Canada will ban assault rifles in the aftermath of one of the country’s deadliest rampages, in which a gunman killed 22 people over two days in Nova Scotia last month.

(CN) — Canada will ban assault rifles in the aftermath of one of the country’s deadliest rampages, in which a gunman killed 22 people over two days in Nova Scotia last month.

Prime Minister Justin Trudeau announced the move in an address televised Friday. Effective immediately, Trudeau’s administration is “closing the market” on military-grade assault weapons. It is now illegal to buy, sell, transport, import or use 1,500 models and variants of the firearms.

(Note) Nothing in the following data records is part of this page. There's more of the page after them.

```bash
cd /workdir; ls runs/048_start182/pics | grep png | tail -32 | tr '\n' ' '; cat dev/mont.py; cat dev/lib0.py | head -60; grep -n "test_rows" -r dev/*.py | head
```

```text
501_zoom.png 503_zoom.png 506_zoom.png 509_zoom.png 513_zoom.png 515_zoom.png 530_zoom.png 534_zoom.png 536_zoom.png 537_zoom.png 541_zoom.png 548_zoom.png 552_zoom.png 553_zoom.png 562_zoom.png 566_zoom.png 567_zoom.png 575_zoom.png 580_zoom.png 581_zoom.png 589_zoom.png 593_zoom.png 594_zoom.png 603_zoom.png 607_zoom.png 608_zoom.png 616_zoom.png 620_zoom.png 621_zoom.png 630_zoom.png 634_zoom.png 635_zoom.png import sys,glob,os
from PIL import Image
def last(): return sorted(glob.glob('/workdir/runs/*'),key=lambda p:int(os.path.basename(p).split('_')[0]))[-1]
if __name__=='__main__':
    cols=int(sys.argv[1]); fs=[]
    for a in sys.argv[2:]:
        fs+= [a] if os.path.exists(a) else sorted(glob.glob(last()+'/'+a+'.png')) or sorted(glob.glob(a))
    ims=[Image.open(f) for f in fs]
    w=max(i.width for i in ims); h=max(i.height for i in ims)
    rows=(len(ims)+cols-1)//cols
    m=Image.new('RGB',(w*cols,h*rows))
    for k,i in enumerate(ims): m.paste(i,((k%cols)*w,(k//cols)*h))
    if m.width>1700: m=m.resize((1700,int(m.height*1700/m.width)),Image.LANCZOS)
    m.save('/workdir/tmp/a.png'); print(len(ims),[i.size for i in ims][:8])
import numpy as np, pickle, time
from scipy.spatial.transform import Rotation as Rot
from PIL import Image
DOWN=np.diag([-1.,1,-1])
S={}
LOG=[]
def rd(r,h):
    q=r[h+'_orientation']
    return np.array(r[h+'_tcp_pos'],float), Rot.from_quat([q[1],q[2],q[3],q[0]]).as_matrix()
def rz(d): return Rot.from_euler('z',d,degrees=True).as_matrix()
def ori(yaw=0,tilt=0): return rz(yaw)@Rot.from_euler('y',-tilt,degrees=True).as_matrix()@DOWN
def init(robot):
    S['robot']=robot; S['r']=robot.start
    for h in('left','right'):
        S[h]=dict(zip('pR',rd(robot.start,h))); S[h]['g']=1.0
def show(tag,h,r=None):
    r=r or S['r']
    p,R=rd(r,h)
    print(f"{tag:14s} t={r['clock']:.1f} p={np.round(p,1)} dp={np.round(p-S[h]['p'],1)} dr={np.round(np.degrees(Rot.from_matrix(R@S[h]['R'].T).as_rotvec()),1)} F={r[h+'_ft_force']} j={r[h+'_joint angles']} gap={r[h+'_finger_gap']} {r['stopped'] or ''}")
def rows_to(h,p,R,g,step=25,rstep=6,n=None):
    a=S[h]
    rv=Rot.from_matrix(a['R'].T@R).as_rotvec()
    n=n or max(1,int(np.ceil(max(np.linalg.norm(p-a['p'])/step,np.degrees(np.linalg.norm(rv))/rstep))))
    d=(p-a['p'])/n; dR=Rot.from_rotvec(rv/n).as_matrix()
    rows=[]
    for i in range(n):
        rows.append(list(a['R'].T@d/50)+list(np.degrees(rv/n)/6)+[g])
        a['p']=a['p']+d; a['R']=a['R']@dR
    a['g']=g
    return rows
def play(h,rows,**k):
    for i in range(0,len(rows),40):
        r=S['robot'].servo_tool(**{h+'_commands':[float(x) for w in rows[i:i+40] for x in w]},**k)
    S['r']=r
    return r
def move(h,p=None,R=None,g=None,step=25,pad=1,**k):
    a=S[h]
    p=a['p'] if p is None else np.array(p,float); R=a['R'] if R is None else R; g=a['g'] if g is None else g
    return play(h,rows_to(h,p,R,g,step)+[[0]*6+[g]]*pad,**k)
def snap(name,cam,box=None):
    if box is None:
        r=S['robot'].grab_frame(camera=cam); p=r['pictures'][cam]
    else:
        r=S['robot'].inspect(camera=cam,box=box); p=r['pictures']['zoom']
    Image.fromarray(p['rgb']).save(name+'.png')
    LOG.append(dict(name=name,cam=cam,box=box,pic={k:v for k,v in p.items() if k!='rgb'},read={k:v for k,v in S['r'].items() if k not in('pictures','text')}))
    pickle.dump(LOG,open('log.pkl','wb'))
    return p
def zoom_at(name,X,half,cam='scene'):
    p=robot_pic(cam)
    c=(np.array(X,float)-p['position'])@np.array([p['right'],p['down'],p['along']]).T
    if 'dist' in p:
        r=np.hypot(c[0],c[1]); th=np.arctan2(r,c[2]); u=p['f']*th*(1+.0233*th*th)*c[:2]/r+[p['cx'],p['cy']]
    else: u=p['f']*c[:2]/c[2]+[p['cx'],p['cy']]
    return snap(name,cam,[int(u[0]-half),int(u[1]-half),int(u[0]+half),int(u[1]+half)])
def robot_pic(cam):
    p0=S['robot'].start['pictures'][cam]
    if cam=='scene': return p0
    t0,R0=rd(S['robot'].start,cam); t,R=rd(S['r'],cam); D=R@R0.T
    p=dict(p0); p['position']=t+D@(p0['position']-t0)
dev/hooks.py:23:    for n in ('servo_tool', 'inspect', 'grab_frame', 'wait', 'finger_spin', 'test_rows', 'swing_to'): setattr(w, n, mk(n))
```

“You don’t need an AR-15 to bring down a deer,” Trudeau said from a podium at Parliament Hill. “These weapons were designed for one purpose, and one purpose only. To kill the largest amount of people in the shortest amount of time.”

Trudeau said the ban was sparked by an increase in gun violence, which has Trudeau noted in his addressed has increased since his first memory of the 1989 mass school shooting at the Ecole Polytechnique college in Montreal. Guns killed 249 people in Canada in 2018, the last year for which the government has posted data. Of those, only two are listed as having died from automatic weapons. That same year, guns killed 14,611 people in the United States.

But Trudeau said the move became critical in the wake of an incident that was among the deadliest mass shootings in Canada’s history. On April 18 and 19, a gunman in Nova Scotia shot and killed 13 people and set fires that resulted in the deaths of nine more.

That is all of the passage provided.